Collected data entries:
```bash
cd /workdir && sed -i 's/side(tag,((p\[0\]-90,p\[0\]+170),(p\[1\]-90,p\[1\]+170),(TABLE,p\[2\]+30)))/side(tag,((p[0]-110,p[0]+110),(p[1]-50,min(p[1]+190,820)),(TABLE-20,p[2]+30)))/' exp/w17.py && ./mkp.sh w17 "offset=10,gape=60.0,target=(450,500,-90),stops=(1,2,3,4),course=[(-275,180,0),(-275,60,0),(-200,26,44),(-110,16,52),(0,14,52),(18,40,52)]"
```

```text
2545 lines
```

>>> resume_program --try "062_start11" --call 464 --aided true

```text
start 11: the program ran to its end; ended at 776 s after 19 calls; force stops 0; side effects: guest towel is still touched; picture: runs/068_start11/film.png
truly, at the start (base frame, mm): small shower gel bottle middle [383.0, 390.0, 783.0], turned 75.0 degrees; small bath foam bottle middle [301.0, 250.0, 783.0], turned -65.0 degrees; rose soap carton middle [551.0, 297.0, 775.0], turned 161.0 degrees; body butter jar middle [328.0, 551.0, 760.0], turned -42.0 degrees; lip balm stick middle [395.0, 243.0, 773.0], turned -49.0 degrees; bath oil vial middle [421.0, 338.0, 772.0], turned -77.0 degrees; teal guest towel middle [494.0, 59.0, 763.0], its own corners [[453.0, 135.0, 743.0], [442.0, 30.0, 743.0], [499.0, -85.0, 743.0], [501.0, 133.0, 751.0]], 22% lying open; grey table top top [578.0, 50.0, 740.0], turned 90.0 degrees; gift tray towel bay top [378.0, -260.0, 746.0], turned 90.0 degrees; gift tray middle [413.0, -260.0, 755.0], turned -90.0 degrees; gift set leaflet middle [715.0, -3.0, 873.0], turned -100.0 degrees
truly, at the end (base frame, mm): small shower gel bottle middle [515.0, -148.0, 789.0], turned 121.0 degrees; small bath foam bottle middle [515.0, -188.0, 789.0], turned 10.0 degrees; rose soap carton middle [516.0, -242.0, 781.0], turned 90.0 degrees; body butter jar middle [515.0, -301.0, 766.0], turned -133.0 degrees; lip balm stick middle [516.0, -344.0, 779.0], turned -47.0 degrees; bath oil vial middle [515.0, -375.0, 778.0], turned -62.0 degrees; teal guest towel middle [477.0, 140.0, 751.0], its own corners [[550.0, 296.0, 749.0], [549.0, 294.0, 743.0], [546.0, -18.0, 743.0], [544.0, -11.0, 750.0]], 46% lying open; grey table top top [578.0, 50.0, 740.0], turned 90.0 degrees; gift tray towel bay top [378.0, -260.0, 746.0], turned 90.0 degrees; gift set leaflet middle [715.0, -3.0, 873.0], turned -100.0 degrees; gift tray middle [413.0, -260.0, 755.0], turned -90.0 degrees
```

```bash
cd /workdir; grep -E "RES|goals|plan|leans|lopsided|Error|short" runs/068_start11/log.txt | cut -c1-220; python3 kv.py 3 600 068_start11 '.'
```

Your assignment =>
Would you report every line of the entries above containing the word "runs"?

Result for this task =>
start 11: the program ran to its end; ended at 776 s after 19 calls; force stops 0; side effects: guest towel is still touched; picture: runs/068_start11/film.png
cd /workdir; grep -E "RES|goals|plan|leans|lopsided|Error|short" runs/068_start11/log.txt | cut -c1-220; python3 kv.py 3 600 068_start11 '.'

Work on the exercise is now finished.